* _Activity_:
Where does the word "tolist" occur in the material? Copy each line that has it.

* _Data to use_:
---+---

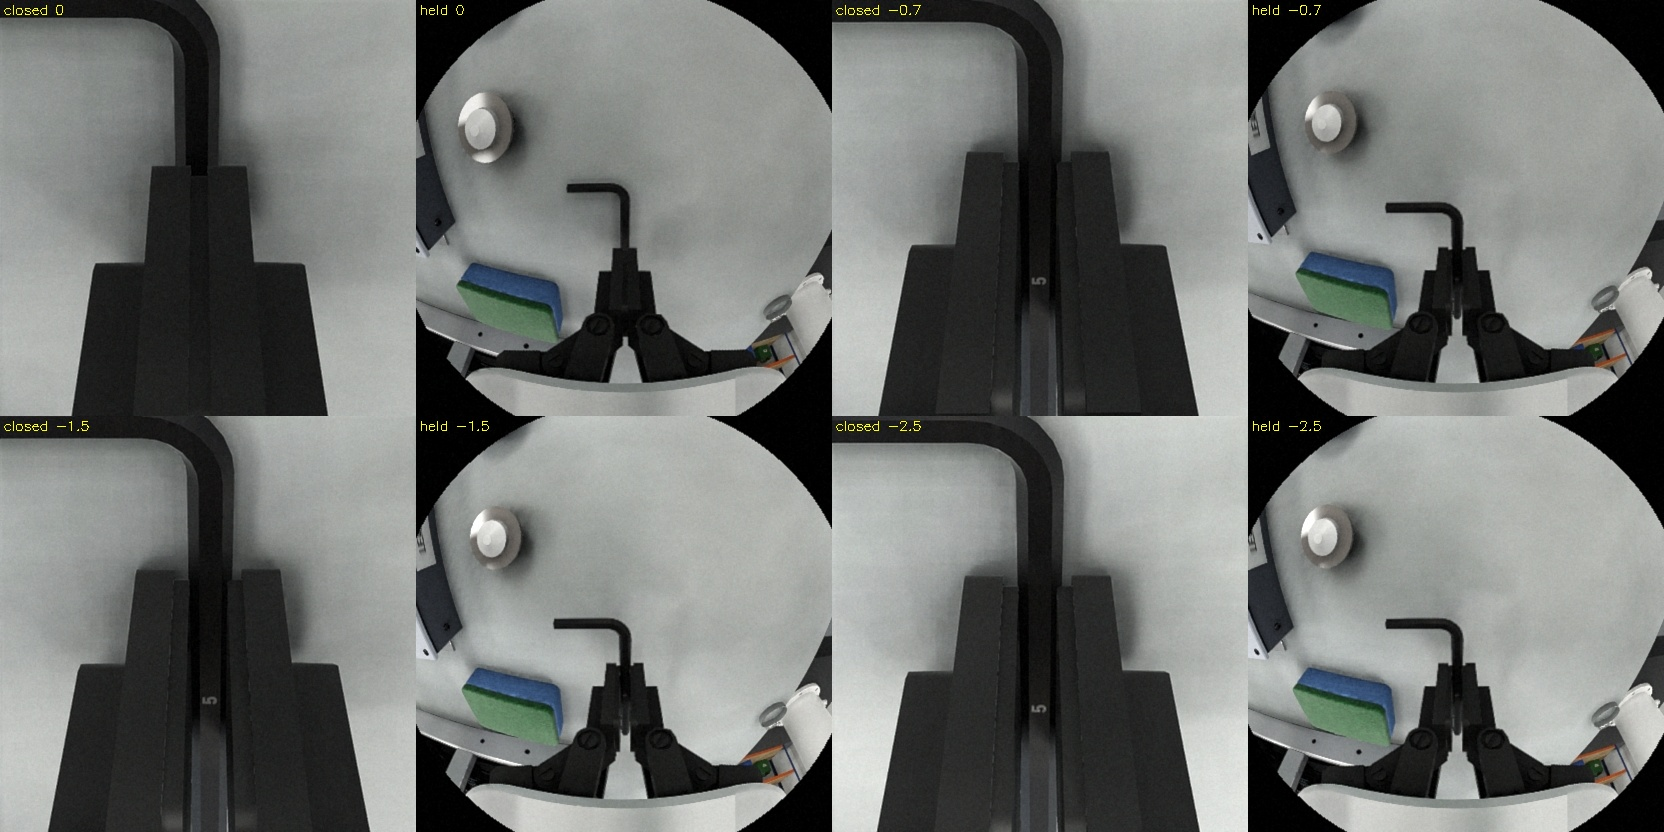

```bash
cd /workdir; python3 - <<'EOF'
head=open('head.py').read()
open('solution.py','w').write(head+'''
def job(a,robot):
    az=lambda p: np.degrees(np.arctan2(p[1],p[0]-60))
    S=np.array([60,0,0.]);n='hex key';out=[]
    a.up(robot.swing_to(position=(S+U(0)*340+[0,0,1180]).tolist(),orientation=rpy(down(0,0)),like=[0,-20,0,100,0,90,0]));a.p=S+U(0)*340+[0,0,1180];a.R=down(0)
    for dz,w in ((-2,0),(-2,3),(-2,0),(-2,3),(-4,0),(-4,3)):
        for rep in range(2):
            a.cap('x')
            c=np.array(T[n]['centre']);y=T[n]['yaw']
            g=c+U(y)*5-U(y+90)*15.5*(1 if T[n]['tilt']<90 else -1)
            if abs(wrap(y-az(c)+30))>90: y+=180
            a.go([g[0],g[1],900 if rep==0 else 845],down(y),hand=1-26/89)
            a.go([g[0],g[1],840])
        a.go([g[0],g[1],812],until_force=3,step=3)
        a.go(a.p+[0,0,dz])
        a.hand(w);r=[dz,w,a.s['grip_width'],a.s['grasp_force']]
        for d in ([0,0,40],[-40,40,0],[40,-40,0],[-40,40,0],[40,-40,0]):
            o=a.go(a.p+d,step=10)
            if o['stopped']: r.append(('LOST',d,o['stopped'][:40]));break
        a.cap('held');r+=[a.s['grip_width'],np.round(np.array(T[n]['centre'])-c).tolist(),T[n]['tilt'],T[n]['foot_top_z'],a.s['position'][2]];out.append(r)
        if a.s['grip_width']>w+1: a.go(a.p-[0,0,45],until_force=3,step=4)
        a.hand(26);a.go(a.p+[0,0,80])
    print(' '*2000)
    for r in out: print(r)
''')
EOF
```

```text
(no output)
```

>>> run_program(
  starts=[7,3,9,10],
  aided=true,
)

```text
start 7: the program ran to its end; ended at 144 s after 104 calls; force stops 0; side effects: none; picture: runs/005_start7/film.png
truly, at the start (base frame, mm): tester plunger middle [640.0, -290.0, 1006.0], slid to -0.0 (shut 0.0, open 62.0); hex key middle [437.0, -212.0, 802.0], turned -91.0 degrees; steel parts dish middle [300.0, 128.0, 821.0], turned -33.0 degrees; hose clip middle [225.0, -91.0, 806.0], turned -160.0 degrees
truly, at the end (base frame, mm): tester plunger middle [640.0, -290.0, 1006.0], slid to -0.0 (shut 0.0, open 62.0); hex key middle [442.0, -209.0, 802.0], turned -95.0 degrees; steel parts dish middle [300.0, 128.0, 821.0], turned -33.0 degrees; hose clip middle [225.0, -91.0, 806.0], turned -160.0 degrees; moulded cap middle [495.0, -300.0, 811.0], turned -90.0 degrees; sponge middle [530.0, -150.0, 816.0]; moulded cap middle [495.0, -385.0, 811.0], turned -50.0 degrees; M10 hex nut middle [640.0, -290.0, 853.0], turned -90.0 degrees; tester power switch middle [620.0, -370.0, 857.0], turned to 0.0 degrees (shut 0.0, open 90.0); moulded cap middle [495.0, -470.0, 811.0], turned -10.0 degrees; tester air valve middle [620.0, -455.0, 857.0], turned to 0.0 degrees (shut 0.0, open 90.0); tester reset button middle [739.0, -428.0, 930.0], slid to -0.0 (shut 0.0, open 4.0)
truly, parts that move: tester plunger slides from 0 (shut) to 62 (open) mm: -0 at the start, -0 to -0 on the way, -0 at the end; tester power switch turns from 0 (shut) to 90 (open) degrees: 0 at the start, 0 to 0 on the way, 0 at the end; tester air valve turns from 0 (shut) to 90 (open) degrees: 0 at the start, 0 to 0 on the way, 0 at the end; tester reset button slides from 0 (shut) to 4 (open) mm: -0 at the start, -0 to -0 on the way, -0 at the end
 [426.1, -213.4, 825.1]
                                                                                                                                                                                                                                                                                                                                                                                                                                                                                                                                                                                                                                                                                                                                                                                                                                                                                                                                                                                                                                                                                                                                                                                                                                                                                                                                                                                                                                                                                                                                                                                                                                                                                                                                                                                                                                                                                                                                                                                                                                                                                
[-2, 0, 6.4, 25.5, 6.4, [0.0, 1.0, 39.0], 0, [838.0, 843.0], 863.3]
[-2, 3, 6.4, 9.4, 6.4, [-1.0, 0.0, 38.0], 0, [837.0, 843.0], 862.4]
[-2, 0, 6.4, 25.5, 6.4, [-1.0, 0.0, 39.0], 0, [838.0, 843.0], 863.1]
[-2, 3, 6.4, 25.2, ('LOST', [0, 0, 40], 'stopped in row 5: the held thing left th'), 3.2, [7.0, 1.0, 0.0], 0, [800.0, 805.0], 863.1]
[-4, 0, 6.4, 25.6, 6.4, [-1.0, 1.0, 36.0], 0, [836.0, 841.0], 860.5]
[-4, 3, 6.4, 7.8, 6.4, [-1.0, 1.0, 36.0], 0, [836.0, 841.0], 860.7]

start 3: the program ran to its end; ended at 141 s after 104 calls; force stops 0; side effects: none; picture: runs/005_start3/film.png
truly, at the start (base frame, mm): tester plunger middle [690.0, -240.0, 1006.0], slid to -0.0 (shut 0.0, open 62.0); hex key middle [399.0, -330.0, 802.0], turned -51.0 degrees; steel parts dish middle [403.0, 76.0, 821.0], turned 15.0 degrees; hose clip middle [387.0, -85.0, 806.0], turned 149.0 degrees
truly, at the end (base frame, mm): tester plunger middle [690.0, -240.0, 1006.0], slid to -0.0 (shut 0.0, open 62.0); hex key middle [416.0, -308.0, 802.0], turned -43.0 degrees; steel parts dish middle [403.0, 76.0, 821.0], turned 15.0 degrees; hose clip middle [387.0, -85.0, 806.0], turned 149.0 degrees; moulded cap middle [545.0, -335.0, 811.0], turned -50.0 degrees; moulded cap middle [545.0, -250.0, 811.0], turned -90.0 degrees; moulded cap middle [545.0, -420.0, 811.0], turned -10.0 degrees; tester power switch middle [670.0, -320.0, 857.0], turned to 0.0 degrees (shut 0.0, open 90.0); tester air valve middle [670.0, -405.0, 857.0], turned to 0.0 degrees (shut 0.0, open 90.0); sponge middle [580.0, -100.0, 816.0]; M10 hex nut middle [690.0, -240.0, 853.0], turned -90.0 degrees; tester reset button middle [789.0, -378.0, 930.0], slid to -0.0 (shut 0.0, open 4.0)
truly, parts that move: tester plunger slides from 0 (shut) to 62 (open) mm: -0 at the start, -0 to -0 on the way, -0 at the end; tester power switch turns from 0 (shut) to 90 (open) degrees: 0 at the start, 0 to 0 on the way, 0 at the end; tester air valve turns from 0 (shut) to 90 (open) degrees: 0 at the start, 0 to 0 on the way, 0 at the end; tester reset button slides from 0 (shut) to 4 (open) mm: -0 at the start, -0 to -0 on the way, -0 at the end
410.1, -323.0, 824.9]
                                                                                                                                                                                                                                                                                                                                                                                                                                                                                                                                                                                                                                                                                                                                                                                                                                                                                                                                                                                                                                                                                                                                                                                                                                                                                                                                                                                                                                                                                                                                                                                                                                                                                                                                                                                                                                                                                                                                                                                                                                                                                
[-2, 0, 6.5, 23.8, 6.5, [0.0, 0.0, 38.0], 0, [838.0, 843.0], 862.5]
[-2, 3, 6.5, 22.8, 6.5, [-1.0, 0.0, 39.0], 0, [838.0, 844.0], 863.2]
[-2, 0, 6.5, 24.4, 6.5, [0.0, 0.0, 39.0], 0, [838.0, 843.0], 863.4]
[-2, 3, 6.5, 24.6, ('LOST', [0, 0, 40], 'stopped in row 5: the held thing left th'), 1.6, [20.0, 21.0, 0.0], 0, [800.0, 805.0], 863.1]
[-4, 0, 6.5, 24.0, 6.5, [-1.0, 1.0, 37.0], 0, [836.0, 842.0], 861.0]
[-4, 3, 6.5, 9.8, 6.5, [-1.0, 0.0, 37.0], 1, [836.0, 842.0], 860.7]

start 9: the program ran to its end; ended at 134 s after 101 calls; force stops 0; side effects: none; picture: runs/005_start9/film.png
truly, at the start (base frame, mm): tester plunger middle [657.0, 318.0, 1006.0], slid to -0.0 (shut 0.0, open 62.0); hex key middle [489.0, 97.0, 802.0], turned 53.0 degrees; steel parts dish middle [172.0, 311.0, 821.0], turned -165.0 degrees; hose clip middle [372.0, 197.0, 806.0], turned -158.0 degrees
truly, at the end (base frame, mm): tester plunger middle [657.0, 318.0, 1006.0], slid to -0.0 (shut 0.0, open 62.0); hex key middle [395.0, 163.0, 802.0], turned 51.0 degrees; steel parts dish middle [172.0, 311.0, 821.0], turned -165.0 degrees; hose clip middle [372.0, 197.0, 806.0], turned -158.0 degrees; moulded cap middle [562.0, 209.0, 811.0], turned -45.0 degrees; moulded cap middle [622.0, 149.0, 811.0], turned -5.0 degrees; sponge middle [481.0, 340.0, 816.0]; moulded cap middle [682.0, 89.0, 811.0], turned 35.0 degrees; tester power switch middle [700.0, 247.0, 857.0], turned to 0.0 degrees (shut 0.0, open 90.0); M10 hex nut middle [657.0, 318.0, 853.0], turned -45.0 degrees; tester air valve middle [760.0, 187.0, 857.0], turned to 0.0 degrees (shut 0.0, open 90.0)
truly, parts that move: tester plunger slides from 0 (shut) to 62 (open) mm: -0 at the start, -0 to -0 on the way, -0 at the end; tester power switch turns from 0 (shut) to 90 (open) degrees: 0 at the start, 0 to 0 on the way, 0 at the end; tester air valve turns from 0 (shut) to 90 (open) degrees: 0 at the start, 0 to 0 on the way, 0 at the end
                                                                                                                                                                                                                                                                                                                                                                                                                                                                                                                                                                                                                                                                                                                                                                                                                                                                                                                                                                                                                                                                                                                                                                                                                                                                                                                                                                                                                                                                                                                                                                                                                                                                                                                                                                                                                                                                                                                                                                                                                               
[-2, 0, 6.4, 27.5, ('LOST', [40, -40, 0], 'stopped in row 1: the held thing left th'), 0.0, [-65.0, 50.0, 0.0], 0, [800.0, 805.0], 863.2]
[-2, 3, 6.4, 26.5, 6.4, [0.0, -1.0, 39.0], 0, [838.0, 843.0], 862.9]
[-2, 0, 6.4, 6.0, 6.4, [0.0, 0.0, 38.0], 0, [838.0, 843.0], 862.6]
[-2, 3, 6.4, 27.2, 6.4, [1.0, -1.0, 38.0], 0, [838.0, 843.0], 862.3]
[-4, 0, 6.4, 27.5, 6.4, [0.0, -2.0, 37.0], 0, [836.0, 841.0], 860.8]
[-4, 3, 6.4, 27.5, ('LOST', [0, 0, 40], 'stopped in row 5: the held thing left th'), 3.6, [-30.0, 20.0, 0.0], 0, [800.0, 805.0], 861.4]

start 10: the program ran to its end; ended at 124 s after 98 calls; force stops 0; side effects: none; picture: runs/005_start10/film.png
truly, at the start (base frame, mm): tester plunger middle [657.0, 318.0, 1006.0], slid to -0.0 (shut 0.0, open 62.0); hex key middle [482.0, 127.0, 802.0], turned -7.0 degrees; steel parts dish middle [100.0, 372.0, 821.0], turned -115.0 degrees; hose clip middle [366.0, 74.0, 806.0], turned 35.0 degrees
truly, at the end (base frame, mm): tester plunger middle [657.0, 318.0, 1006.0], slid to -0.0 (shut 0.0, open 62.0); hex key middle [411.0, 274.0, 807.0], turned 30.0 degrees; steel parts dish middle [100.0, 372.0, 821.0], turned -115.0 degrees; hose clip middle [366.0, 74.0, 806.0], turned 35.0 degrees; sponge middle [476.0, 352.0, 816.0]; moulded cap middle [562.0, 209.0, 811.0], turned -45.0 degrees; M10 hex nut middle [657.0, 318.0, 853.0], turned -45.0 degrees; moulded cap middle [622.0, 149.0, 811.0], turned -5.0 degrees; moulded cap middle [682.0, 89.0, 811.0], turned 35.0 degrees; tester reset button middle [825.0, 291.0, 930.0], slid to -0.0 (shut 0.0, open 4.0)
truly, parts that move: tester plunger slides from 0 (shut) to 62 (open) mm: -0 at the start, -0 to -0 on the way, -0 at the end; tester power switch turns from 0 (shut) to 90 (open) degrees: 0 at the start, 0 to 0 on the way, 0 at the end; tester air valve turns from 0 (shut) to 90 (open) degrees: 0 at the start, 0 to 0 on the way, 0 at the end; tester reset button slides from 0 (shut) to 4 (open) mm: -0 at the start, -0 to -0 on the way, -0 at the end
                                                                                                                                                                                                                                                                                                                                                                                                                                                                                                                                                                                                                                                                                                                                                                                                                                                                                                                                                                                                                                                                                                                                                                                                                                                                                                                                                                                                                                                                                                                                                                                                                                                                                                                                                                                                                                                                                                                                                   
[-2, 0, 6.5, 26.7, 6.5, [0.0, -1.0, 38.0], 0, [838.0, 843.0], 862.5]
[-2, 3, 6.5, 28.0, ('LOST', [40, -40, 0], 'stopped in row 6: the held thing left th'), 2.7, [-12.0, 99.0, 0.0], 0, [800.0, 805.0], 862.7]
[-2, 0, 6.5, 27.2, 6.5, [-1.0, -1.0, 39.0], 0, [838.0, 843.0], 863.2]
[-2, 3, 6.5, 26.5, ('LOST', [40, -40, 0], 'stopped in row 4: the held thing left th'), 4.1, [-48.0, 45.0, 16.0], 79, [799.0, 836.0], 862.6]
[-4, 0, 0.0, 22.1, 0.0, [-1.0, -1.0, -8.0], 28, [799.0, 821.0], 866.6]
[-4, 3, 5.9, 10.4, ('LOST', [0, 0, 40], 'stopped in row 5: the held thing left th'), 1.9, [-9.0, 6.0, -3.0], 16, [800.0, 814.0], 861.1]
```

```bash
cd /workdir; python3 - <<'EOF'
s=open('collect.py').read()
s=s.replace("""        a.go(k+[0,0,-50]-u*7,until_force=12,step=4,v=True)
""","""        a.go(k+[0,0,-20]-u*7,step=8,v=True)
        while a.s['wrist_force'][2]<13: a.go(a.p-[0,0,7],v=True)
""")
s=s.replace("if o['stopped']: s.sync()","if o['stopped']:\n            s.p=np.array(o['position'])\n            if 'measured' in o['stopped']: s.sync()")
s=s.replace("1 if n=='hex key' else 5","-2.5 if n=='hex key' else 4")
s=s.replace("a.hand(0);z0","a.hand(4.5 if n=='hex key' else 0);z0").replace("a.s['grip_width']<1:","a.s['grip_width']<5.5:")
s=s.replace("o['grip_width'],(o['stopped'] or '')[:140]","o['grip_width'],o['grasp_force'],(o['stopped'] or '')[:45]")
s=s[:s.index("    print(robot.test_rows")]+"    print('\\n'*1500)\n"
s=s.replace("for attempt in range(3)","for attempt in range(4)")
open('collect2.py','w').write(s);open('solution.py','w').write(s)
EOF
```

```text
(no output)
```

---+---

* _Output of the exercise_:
    a.up(robot.swing_to(position=(S+U(0)*340+[0,0,1180]).tolist(),orientation=rpy(down(0,0)),like=[0,-20,0,100,0,90,0]));a.p=S+U(0)*340+[0,0,1180];a.R=down(0)
        a.cap('held');r+=[a.s['grip_width'],np.round(np.array(T[n]['centre'])-c).tolist(),T[n]['tilt'],T[n]['foot_top_z'],a.s['position'][2]];out.append(r)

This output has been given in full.